Analysis: Why Rubio, Bush, Walker, And Kasich Are Not As Purple As They Look

Analysis: Why Rubio, Bush, Walker, And Kasich Are Not As Purple As They Look

By Ken Goldstein, Bloomberg News (TNS)

WASHINGTON — There are now 17 announced, or soon-to-be-announced, Republican candidates for president. And to the degree that they’re serious about winning the White House (an open question in some cases) they’re all trying to accomplish contradictory, if not mutually exclusive things: They have to sell themselves to the passionately partisan voters and caucus-goers in the early primary states (Iowa, New Hampshire, South Carolina, and Nevada), while simultaneously making the all-important case that they would be the strongest candidate to defeat Hillary Clinton, before a very different electorate than that of the GOP primaries, in November 2016.

But what do we actually know about which of these 17 would be the strongest general election candidate? Which of these 17 could compete and win in the nine battleground states (Colorado, Florida, Iowa, New Hampshire, Nevada, North Carolina, Ohio, Virginia, Wisconsin) that will likely determine the 2016 election? Which of the 17 could expand the playing field into states like Michigan or Pennsylvania?

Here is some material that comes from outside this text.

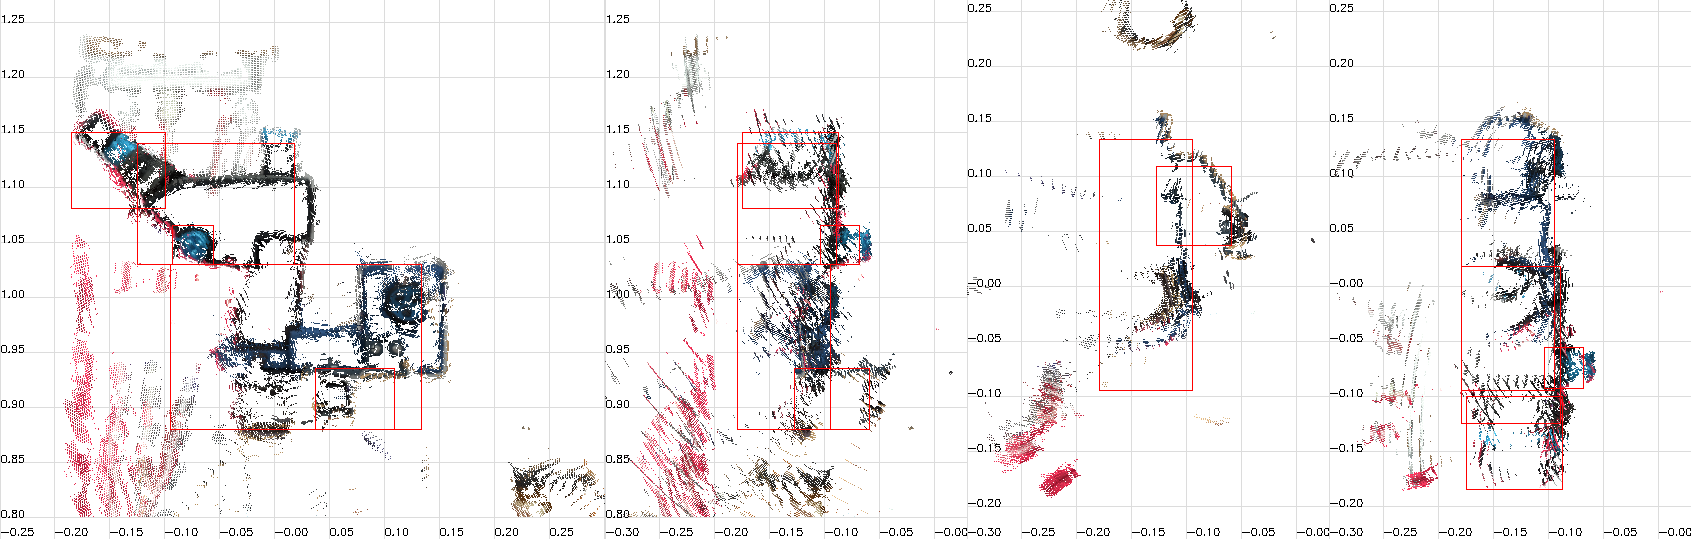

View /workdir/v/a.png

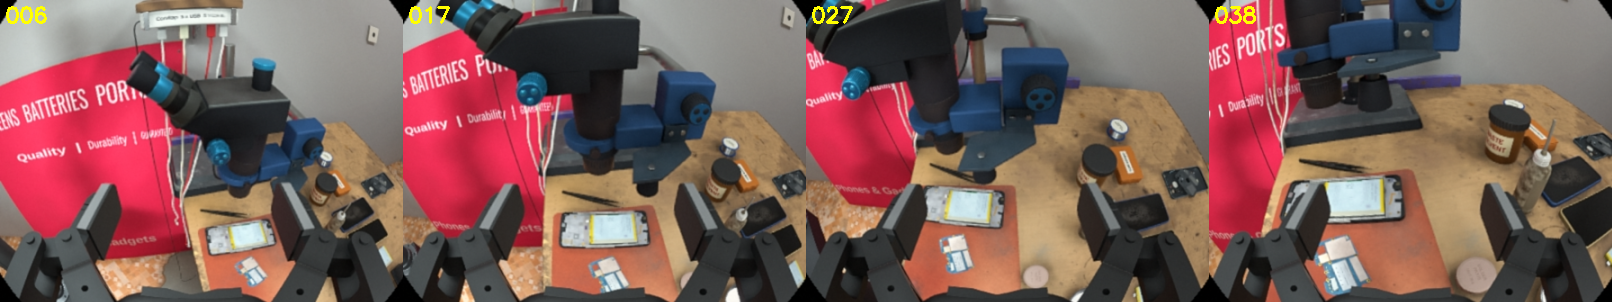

There’s a lot to take into account when answering that question — but the partisan composition of the electorate is the single most important factor in American elections. And accordingly, a straightforward way to assess the candidates’ prospects in November 2016 is to take a close look at the electorates they’ve faced in the past.

Six of the Republican contenders (Ted Cruz, Lindsey Graham, Mike Huckabee, Bobby Jindal, Rand Paul, and Rick Perry) are from states that are reliably red — and have never faced electorates that would have the partisan distribution they would encounter in purple states. Two of them (Ben Carson and Donald Trump) have never ever faced any electorate whatsoever and one (Carly Fiorina) ran and lost in a blue state.

Five (Jeb Bush, Jim Gilmore, John Kasich, Marco Rubio, and Scott Walker) have won statewide elections in purple states, and three GOP contestants have won statewide contests in blue states (Chris Christie, George Pataki, and Rick Santorum).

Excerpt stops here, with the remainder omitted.